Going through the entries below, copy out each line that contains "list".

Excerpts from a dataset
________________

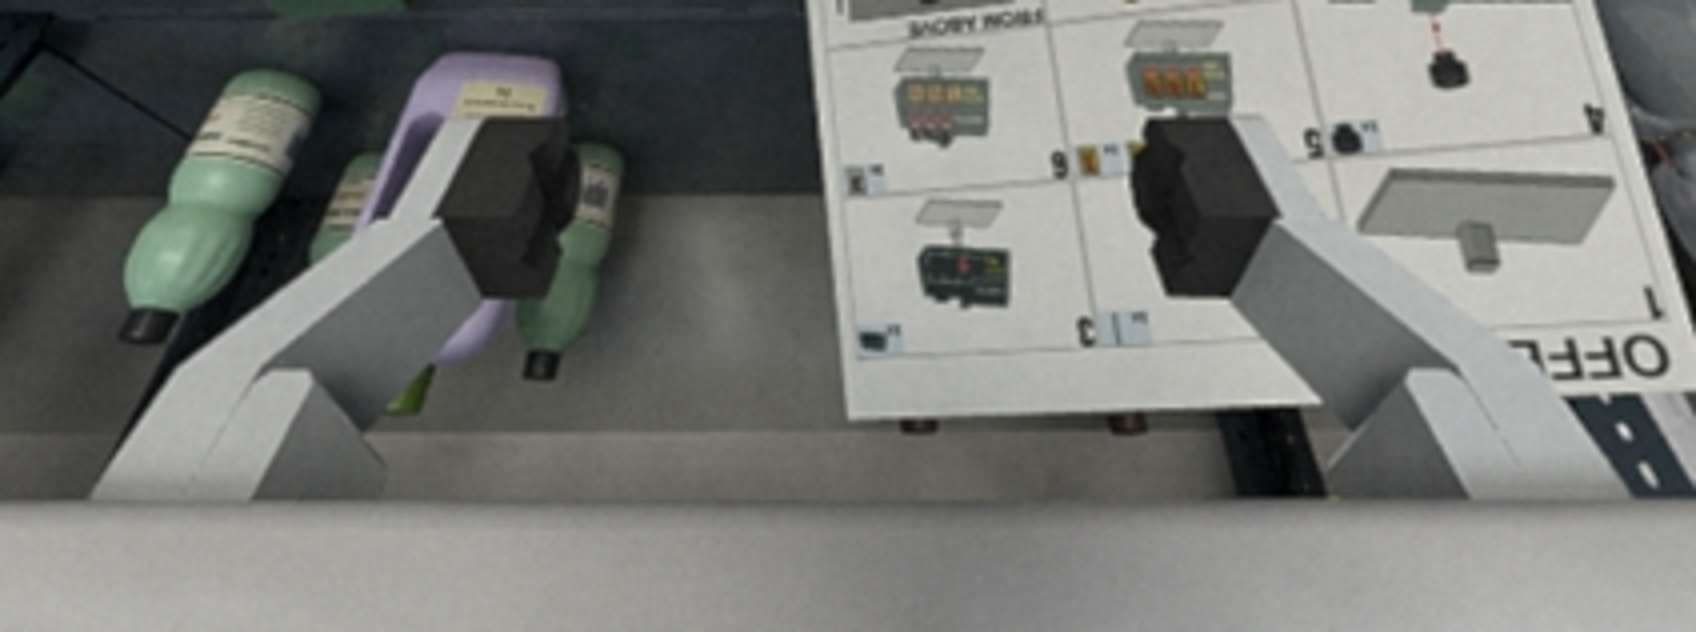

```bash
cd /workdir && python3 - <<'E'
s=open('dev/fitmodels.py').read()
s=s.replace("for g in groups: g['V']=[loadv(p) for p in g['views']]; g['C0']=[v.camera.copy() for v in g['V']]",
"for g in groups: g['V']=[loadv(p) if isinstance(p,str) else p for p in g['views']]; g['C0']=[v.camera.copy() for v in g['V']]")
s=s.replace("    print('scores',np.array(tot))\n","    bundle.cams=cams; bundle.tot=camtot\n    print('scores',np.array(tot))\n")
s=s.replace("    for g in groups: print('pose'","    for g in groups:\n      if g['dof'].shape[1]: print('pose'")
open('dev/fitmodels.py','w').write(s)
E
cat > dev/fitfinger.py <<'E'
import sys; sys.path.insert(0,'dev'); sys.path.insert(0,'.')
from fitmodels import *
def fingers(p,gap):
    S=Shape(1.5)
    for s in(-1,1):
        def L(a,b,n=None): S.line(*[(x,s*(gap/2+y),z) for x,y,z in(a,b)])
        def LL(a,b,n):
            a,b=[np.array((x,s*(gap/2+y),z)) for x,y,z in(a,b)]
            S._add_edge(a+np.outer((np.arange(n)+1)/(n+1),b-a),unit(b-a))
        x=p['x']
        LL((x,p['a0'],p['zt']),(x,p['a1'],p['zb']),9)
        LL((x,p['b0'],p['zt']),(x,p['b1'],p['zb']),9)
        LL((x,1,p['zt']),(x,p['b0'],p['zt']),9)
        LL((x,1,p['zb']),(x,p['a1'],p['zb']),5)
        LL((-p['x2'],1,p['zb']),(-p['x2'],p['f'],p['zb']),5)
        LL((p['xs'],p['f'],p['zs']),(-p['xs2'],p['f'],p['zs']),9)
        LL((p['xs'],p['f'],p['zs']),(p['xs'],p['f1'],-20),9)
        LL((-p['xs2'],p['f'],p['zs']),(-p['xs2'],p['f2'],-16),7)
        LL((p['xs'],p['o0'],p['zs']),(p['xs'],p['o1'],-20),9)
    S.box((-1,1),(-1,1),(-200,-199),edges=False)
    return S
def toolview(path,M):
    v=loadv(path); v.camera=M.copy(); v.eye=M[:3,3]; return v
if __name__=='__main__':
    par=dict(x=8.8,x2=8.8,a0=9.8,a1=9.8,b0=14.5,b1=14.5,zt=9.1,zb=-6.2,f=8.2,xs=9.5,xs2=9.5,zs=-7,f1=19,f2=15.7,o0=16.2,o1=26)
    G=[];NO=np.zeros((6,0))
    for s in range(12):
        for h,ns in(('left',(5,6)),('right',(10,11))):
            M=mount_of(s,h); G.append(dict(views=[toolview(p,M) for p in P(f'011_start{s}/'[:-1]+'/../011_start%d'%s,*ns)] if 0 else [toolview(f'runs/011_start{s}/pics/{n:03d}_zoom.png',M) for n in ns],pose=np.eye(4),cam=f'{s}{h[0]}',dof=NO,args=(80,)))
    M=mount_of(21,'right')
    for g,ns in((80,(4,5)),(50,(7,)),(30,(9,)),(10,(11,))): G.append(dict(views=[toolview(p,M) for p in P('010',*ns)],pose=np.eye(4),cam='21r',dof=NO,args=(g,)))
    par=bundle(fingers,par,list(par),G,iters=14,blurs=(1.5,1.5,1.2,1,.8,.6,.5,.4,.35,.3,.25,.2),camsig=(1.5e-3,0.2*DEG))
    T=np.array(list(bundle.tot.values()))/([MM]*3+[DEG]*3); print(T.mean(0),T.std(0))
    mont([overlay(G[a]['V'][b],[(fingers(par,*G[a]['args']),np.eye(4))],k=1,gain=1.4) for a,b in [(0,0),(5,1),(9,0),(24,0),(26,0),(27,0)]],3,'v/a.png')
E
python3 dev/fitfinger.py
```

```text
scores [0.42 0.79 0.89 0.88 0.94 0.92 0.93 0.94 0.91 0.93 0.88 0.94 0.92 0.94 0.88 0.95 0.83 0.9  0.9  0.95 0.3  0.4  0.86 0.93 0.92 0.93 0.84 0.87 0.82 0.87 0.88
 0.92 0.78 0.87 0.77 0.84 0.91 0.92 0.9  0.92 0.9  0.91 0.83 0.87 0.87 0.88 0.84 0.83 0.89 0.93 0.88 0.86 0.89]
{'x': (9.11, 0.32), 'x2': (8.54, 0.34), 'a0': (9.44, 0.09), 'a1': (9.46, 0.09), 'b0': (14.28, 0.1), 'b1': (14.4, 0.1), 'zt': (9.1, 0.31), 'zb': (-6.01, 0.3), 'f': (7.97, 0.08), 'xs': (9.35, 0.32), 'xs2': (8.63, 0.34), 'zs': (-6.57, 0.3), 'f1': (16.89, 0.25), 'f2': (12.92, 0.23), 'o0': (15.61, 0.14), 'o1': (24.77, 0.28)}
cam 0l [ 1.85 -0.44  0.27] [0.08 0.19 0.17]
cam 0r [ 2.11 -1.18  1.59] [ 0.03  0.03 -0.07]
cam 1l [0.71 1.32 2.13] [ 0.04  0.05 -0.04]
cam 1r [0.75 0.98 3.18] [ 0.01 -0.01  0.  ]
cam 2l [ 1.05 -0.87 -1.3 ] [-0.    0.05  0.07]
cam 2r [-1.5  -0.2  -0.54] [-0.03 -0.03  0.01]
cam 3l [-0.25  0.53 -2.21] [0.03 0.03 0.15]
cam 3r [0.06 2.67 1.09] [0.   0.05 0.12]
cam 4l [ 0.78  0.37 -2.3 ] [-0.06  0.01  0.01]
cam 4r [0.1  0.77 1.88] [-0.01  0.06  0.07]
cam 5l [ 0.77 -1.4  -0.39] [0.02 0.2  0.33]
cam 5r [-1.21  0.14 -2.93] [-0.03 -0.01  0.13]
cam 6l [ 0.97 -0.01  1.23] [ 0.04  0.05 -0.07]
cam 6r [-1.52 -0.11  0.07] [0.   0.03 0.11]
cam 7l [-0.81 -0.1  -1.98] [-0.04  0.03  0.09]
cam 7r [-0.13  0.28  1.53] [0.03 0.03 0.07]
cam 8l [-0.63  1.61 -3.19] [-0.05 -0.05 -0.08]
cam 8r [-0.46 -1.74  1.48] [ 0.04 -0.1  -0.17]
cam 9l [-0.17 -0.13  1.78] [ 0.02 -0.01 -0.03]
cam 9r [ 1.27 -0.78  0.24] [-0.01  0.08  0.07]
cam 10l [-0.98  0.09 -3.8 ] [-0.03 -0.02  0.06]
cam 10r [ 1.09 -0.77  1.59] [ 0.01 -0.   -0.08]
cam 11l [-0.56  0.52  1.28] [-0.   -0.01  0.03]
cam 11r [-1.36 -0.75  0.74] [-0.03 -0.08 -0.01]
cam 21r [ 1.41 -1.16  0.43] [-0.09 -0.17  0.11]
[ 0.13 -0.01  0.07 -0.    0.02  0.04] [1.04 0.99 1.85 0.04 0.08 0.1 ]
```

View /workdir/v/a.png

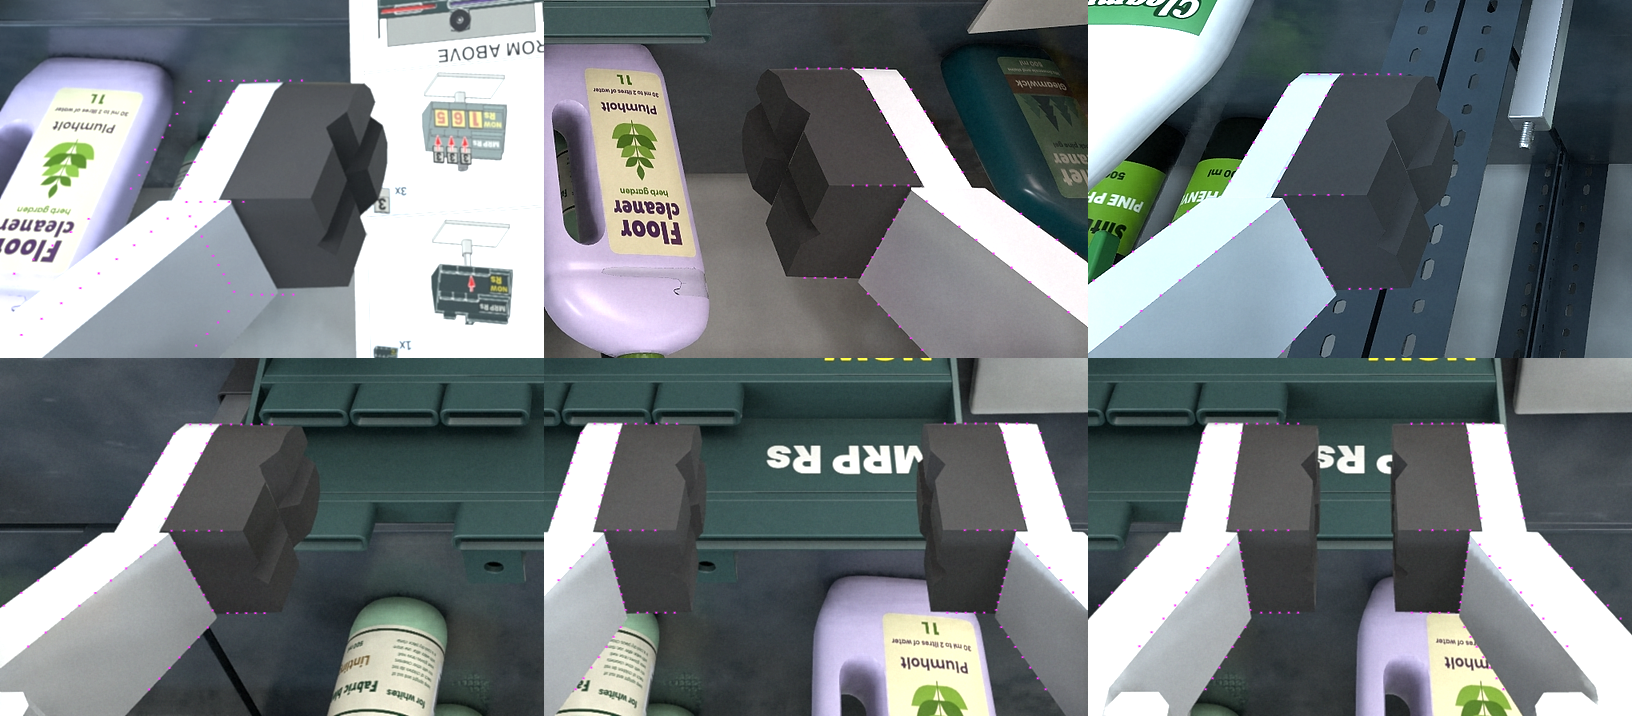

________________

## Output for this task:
    par=bundle(fingers,par,list(par),G,iters=14,blurs=(1.5,1.5,1.2,1,.8,.6,.5,.4,.35,.3,.25,.2),camsig=(1.5e-3,0.2*DEG))
    T=np.array(list(bundle.tot.values()))/([MM]*3+[DEG]*3); print(T.mean(0),T.std(0))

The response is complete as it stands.